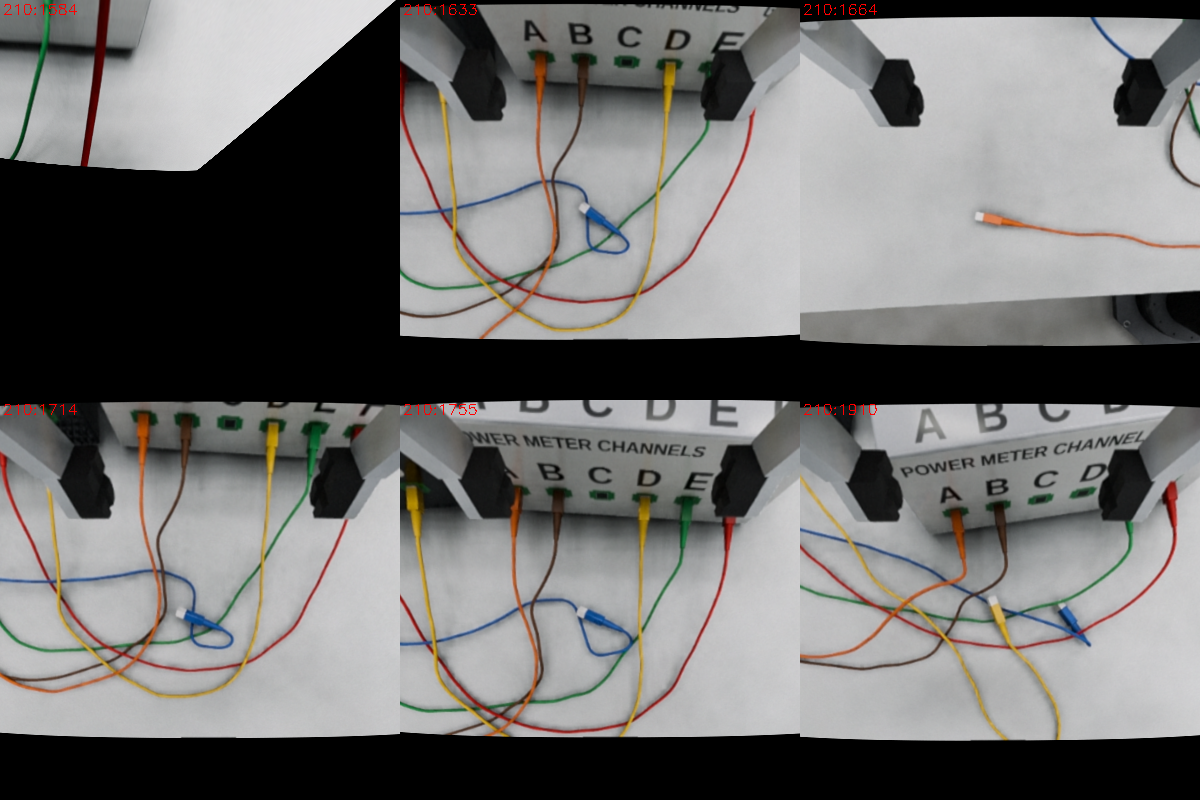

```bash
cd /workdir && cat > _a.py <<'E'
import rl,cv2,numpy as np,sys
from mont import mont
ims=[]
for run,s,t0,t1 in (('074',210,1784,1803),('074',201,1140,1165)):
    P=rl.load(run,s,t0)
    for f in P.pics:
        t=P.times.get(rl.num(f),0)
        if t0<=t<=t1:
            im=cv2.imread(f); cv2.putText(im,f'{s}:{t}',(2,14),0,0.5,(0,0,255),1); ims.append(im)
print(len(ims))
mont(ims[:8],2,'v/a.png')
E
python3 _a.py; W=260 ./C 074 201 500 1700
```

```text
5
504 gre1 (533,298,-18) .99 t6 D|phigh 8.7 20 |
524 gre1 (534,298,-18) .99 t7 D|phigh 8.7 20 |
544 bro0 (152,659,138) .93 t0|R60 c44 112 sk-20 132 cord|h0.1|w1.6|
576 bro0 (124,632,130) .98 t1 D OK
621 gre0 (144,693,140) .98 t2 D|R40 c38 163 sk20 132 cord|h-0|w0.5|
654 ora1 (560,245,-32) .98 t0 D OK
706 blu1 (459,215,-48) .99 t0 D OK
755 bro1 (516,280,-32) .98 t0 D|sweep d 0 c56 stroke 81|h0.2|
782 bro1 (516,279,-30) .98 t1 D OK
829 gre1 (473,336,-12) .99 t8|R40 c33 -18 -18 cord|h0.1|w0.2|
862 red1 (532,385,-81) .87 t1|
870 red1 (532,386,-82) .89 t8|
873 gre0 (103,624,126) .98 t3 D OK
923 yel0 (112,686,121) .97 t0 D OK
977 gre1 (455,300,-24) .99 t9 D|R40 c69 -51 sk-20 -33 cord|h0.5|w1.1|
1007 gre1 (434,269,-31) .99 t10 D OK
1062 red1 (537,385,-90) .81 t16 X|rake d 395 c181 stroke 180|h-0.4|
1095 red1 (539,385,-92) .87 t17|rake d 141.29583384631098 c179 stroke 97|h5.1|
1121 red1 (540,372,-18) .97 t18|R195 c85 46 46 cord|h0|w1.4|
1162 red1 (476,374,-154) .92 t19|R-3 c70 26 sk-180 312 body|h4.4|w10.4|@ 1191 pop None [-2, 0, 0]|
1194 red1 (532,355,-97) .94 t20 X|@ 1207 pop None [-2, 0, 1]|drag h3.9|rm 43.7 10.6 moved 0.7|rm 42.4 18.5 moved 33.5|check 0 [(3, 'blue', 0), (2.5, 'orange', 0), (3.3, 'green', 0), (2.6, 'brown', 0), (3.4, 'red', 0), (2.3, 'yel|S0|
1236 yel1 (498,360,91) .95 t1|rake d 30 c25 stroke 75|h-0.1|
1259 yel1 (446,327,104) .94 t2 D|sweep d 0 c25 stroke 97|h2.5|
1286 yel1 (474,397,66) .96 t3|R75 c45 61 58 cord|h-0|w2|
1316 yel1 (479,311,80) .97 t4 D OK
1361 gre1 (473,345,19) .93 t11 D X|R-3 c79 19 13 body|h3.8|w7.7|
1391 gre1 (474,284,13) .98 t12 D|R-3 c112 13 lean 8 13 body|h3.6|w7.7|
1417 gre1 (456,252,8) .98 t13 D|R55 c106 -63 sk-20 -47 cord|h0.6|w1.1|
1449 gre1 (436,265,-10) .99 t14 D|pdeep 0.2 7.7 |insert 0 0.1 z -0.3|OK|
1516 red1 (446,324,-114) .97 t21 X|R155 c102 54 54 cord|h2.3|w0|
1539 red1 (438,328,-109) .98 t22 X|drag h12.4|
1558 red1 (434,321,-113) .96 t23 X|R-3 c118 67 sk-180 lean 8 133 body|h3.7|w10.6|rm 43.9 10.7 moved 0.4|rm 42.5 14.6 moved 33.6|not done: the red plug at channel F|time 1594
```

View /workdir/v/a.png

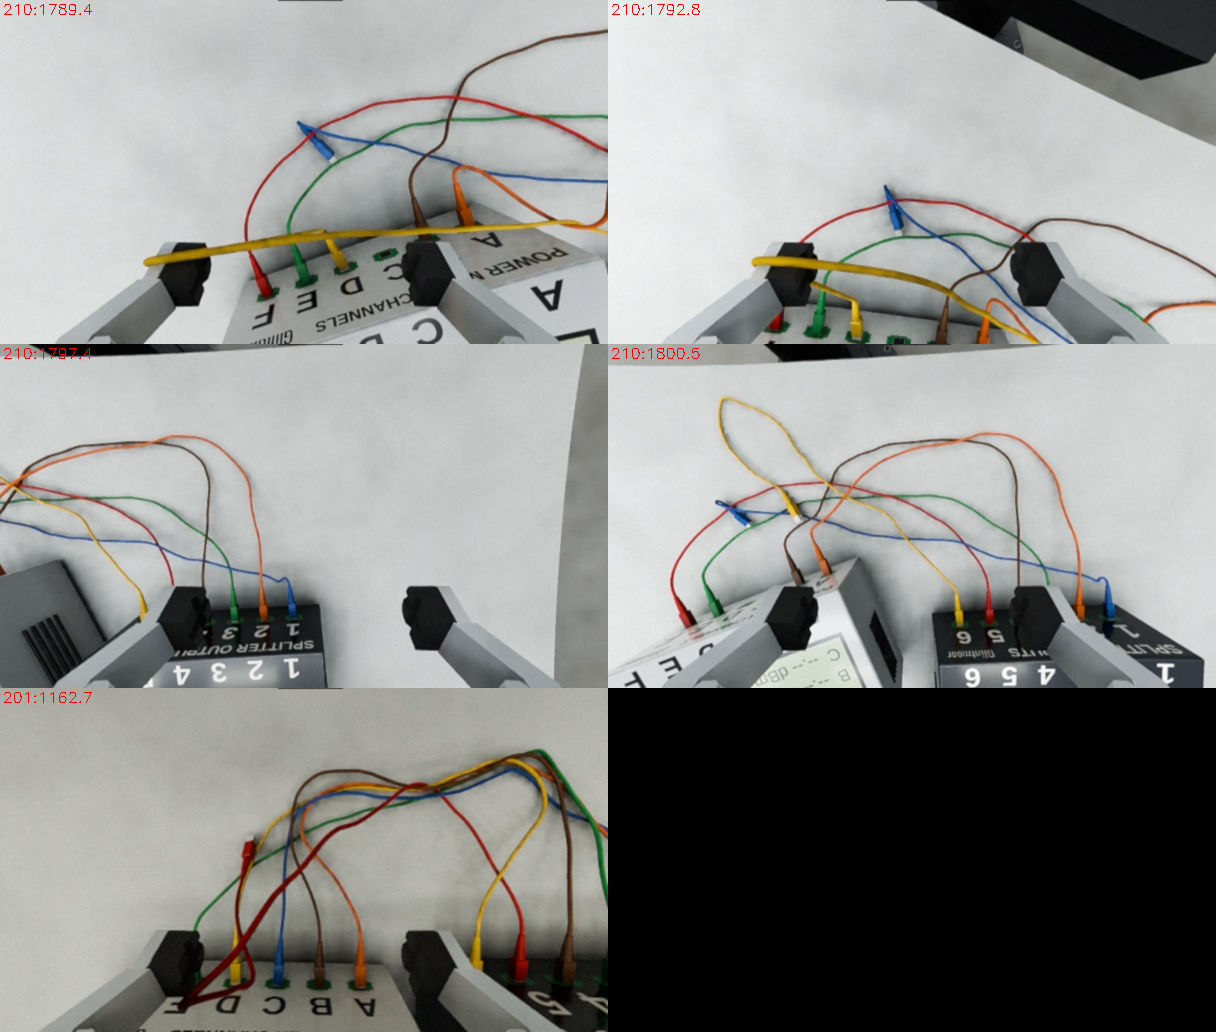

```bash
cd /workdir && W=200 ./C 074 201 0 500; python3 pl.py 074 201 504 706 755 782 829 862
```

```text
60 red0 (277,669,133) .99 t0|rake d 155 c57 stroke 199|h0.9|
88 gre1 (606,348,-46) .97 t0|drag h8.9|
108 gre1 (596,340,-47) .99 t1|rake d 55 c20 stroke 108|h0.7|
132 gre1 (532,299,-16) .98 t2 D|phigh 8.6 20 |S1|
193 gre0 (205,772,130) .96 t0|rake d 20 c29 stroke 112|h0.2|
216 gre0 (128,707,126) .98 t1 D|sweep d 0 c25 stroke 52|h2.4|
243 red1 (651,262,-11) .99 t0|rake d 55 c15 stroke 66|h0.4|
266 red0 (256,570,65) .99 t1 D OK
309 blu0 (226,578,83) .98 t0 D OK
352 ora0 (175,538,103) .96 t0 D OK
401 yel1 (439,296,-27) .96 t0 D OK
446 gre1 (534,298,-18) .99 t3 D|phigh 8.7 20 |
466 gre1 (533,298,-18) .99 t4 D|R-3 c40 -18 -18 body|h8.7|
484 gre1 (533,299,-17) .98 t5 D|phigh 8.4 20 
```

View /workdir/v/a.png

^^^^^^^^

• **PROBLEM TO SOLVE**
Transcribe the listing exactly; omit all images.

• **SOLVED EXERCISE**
```bash
cd /workdir && cat > _a.py <<'E'
import rl,cv2,numpy as np,sys
from mont import mont
ims=[]
for run,s,t0,t1 in (('074',210,1784,1803),('074',201,1140,1165)):
    P=rl.load(run,s,t0)
    for f in P.pics:
        t=P.times.get(rl.num(f),0)
        if t0<=t<=t1:
            im=cv2.imread(f); cv2.putText(im,f'{s}:{t}',(2,14),0,0.5,(0,0,255),1); ims.append(im)
print(len(ims))
mont(ims[:8],2,'v/a.png')
E
python3 _a.py; W=260 ./C 074 201 500 1700
```

```text
5
504 gre1 (533,298,-18) .99 t6 D|phigh 8.7 20 |
524 gre1 (534,298,-18) .99 t7 D|phigh 8.7 20 |
544 bro0 (152,659,138) .93 t0|R60 c44 112 sk-20 132 cord|h0.1|w1.6|
576 bro0 (124,632,130) .98 t1 D OK
621 gre0 (144,693,140) .98 t2 D|R40 c38 163 sk20 132 cord|h-0|w0.5|
654 ora1 (560,245,-32) .98 t0 D OK
706 blu1 (459,215,-48) .99 t0 D OK
755 bro1 (516,280,-32) .98 t0 D|sweep d 0 c56 stroke 81|h0.2|
782 bro1 (516,279,-30) .98 t1 D OK
829 gre1 (473,336,-12) .99 t8|R40 c33 -18 -18 cord|h0.1|w0.2|
862 red1 (532,385,-81) .87 t1|
870 red1 (532,386,-82) .89 t8|
873 gre0 (103,624,126) .98 t3 D OK
923 yel0 (112,686,121) .97 t0 D OK
977 gre1 (455,300,-24) .99 t9 D|R40 c69 -51 sk-20 -33 cord|h0.5|w1.1|
1007 gre1 (434,269,-31) .99 t10 D OK
1062 red1 (537,385,-90) .81 t16 X|rake d 395 c181 stroke 180|h-0.4|
1095 red1 (539,385,-92) .87 t17|rake d 141.29583384631098 c179 stroke 97|h5.1|
1121 red1 (540,372,-18) .97 t18|R195 c85 46 46 cord|h0|w1.4|
1162 red1 (476,374,-154) .92 t19|R-3 c70 26 sk-180 312 body|h4.4|w10.4|@ 1191 pop None [-2, 0, 0]|
1194 red1 (532,355,-97) .94 t20 X|@ 1207 pop None [-2, 0, 1]|drag h3.9|rm 43.7 10.6 moved 0.7|rm 42.4 18.5 moved 33.5|check 0 [(3, 'blue', 0), (2.5, 'orange', 0), (3.3, 'green', 0), (2.6, 'brown', 0), (3.4, 'red', 0), (2.3, 'yel|S0|
1236 yel1 (498,360,91) .95 t1|rake d 30 c25 stroke 75|h-0.1|
1259 yel1 (446,327,104) .94 t2 D|sweep d 0 c25 stroke 97|h2.5|
1286 yel1 (474,397,66) .96 t3|R75 c45 61 58 cord|h-0|w2|
1316 yel1 (479,311,80) .97 t4 D OK
1361 gre1 (473,345,19) .93 t11 D X|R-3 c79 19 13 body|h3.8|w7.7|
1391 gre1 (474,284,13) .98 t12 D|R-3 c112 13 lean 8 13 body|h3.6|w7.7|
1417 gre1 (456,252,8) .98 t13 D|R55 c106 -63 sk-20 -47 cord|h0.6|w1.1|
1449 gre1 (436,265,-10) .99 t14 D|pdeep 0.2 7.7 |insert 0 0.1 z -0.3|OK|
1516 red1 (446,324,-114) .97 t21 X|R155 c102 54 54 cord|h2.3|w0|
1539 red1 (438,328,-109) .98 t22 X|drag h12.4|
1558 red1 (434,321,-113) .96 t23 X|R-3 c118 67 sk-180 lean 8 133 body|h3.7|w10.6|rm 43.9 10.7 moved 0.4|rm 42.5 14.6 moved 33.6|not done: the red plug at channel F|time 1594
```

View /workdir/v/a.png


```bash
cd /workdir && W=200 ./C 074 201 0 500; python3 pl.py 074 201 504 706 755 782 829 862
```

```text
60 red0 (277,669,133) .99 t0|rake d 155 c57 stroke 199|h0.9|
88 gre1 (606,348,-46) .97 t0|drag h8.9|
108 gre1 (596,340,-47) .99 t1|rake d 55 c20 stroke 108|h0.7|
132 gre1 (532,299,-16) .98 t2 D|phigh 8.6 20 |S1|
193 gre0 (205,772,130) .96 t0|rake d 20 c29 stroke 112|h0.2|
216 gre0 (128,707,126) .98 t1 D|sweep d 0 c25 stroke 52|h2.4|
243 red1 (651,262,-11) .99 t0|rake d 55 c15 stroke 66|h0.4|
266 red0 (256,570,65) .99 t1 D OK
309 blu0 (226,578,83) .98 t0 D OK
352 ora0 (175,538,103) .96 t0 D OK
401 yel1 (439,296,-27) .96 t0 D OK
446 gre1 (534,298,-18) .99 t3 D|phigh 8.7 20 |
466 gre1 (533,298,-18) .99 t4 D|R-3 c40 -18 -18 body|h8.7|
484 gre1 (533,299,-17) .98 t5 D|phigh 8.4 20 
```

View /workdir/v/a.png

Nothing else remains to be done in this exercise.